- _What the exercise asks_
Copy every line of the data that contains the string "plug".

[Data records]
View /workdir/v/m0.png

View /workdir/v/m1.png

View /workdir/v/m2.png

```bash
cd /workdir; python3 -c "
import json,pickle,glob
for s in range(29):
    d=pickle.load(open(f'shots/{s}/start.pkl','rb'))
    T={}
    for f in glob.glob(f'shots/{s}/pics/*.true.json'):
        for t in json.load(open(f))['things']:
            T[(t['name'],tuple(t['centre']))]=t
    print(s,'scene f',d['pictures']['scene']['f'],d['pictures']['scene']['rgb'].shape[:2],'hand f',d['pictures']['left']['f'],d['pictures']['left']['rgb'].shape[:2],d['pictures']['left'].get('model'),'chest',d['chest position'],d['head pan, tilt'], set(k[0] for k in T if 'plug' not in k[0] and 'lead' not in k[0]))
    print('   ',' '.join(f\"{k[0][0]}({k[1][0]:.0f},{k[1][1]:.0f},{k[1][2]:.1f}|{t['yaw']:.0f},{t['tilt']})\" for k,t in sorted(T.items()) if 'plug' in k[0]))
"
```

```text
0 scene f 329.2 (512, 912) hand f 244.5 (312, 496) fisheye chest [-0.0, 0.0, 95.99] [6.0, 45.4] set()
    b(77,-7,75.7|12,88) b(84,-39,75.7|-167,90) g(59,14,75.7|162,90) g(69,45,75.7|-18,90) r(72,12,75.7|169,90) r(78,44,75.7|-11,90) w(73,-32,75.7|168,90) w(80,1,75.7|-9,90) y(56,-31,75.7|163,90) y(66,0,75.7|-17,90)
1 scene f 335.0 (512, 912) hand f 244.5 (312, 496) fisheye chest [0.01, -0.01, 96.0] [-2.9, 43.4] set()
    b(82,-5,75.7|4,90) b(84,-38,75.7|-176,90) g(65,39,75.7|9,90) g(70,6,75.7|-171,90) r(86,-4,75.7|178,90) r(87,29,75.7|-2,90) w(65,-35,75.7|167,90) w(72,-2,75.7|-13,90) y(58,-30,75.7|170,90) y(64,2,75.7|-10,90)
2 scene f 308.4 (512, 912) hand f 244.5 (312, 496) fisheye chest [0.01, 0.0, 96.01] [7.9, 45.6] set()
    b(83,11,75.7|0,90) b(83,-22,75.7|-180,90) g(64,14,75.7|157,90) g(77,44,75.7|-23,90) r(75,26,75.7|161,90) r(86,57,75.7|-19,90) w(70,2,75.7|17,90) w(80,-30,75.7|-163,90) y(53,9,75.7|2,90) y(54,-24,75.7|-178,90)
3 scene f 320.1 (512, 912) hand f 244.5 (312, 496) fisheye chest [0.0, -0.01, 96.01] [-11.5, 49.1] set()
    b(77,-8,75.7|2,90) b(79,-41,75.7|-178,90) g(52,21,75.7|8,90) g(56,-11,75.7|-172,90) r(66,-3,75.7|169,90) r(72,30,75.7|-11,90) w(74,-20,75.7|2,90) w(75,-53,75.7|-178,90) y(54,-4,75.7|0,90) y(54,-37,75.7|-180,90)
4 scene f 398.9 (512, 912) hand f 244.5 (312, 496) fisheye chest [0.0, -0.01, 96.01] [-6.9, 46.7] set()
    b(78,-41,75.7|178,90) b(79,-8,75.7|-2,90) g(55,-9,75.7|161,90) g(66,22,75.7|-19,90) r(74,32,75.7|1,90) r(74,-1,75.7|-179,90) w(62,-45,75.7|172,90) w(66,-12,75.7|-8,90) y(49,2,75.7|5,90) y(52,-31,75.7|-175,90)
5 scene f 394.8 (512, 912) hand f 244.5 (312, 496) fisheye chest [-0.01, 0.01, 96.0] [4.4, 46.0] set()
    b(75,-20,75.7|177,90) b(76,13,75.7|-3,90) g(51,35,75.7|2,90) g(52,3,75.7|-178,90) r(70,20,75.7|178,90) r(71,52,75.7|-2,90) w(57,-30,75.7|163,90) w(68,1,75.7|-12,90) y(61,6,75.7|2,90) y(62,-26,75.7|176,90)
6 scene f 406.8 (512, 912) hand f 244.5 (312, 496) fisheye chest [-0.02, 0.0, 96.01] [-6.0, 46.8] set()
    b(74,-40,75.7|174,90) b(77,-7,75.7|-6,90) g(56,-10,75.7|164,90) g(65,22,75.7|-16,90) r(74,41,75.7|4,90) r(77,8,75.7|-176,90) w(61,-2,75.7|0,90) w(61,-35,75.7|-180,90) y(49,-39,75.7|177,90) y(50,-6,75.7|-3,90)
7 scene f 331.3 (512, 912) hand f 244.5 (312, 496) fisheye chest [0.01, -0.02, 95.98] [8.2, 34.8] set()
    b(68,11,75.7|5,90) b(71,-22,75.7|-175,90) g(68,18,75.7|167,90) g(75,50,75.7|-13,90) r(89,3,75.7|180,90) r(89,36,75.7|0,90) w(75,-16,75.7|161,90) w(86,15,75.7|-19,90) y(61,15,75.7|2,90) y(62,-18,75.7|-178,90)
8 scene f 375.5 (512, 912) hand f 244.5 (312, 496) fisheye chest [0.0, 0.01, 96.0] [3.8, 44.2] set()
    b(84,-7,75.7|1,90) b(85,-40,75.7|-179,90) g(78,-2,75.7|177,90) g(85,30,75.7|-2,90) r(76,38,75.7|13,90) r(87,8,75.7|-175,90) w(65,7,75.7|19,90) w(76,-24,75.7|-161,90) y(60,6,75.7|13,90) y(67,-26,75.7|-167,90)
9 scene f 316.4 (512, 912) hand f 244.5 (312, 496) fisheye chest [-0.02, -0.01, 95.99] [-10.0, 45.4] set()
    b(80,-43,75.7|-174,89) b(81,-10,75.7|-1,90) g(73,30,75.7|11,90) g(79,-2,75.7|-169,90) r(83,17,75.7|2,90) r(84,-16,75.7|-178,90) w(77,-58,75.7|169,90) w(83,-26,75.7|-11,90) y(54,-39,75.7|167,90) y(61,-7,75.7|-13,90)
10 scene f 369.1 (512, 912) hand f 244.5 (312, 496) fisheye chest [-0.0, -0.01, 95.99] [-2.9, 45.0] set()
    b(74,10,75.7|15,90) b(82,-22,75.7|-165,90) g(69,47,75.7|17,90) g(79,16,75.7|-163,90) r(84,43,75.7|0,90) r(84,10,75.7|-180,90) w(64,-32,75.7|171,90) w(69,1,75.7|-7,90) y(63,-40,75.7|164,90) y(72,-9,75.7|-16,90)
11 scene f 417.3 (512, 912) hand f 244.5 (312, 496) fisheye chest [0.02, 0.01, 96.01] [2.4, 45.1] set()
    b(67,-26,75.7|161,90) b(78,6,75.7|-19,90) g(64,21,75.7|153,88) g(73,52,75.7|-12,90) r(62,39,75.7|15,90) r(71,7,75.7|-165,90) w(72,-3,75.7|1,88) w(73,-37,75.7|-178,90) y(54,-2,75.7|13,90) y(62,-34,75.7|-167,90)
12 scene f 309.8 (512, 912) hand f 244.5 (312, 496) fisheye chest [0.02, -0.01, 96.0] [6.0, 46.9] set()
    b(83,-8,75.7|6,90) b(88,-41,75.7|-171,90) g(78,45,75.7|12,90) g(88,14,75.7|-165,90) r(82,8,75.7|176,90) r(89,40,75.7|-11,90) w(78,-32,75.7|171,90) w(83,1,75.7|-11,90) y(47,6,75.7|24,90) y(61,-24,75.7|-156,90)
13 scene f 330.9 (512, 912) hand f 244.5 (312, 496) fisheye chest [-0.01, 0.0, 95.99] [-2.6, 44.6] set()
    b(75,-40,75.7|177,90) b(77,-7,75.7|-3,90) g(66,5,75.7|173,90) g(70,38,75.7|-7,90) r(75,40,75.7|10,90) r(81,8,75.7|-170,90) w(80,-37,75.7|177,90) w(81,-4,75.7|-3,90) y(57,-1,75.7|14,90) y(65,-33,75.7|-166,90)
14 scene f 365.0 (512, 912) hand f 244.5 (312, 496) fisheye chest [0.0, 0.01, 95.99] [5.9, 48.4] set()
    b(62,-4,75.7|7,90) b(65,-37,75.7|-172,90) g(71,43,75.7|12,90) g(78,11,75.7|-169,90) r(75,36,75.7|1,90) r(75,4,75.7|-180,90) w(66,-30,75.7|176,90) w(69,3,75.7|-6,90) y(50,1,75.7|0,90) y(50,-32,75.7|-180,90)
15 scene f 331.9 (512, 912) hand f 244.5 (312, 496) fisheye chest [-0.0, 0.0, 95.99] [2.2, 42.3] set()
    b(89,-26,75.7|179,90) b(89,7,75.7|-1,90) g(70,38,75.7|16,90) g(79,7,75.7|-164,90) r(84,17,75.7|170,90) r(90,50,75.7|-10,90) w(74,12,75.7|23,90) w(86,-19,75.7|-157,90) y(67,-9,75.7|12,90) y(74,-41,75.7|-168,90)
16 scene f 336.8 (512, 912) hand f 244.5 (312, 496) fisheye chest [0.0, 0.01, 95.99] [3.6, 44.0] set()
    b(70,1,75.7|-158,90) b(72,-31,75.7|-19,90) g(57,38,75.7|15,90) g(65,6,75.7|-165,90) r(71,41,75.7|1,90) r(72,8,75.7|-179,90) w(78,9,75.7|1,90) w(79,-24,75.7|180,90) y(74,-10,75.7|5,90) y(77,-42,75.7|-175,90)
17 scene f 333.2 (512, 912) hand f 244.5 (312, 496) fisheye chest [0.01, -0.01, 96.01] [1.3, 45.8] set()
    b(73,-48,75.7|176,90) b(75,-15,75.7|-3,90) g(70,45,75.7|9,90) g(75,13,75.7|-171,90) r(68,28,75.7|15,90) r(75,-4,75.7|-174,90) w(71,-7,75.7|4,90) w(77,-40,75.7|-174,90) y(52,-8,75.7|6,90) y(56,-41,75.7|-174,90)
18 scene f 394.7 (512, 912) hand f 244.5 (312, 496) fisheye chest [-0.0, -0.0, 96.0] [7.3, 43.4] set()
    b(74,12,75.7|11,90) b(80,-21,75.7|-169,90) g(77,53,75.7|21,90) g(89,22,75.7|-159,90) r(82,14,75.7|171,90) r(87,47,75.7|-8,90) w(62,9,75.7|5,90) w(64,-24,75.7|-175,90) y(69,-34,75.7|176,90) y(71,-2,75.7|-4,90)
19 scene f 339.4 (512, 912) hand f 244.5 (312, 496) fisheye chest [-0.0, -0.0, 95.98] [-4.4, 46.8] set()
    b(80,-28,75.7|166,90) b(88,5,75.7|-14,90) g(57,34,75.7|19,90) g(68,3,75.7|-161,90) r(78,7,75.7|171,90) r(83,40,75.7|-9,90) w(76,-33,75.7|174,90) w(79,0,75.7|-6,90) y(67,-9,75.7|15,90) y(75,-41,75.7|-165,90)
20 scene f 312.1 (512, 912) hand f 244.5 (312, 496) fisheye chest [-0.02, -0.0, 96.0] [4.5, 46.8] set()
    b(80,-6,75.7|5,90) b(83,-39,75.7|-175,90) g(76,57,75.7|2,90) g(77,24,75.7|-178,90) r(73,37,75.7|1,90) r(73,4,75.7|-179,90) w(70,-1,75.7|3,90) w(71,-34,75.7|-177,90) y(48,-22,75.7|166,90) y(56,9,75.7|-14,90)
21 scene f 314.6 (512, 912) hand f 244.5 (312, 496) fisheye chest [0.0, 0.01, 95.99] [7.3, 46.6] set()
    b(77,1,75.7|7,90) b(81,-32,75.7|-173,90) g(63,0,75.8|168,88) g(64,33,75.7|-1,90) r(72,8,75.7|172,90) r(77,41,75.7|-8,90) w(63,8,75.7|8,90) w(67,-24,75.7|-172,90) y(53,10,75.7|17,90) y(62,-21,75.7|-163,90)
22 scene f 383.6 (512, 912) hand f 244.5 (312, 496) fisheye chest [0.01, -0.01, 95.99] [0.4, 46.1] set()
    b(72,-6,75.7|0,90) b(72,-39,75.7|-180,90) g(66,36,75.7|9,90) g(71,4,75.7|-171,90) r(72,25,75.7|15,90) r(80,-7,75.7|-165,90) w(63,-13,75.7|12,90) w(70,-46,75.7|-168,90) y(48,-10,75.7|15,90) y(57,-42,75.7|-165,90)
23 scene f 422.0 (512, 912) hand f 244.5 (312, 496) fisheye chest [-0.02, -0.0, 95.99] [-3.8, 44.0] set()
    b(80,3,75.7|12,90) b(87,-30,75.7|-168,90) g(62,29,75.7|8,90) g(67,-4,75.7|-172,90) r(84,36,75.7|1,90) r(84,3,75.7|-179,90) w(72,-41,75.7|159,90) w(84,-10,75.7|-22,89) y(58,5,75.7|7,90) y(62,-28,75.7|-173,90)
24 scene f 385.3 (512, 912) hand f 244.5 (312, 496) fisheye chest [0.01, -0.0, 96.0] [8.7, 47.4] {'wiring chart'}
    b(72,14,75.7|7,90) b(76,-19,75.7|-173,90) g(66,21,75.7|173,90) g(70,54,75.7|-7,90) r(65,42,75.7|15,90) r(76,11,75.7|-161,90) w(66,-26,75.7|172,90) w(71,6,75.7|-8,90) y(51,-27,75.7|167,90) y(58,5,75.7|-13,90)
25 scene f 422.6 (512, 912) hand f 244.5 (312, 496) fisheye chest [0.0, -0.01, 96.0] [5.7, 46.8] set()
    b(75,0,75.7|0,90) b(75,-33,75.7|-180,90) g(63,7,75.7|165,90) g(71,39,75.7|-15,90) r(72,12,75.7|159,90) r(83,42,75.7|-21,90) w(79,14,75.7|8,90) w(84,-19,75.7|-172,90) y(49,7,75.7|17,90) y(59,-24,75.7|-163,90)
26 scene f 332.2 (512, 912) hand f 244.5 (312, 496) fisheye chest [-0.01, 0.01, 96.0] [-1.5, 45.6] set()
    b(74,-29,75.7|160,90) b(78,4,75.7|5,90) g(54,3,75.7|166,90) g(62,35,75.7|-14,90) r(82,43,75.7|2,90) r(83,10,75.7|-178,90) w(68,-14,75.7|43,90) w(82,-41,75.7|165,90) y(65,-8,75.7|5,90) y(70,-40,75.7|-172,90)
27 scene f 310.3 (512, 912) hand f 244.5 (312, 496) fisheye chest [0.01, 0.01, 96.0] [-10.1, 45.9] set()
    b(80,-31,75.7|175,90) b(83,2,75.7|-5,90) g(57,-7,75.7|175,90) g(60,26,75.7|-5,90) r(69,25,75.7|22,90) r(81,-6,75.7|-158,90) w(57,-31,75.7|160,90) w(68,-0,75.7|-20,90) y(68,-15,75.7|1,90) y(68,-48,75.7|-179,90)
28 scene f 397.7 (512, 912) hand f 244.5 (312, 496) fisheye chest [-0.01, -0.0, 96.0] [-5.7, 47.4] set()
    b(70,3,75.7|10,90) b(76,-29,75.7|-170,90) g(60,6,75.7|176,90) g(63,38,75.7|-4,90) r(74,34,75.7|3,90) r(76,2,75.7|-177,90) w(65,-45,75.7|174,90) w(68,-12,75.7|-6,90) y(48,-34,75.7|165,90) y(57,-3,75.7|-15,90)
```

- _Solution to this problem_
    print(s,'scene f',d['pictures']['scene']['f'],d['pictures']['scene']['rgb'].shape[:2],'hand f',d['pictures']['left']['f'],d['pictures']['left']['rgb'].shape[:2],d['pictures']['left'].get('model'),'chest',d['chest position'],d['head pan, tilt'], set(k[0] for k in T if 'plug' not in k[0] and 'lead' not in k[0]))
    print('   ',' '.join(f\"{k[0][0]}({k[1][0]:.0f},{k[1][1]:.0f},{k[1][2]:.1f}|{t['yaw']:.0f},{t['tilt']})\" for k,t in sorted(T.items()) if 'plug' in k[0]))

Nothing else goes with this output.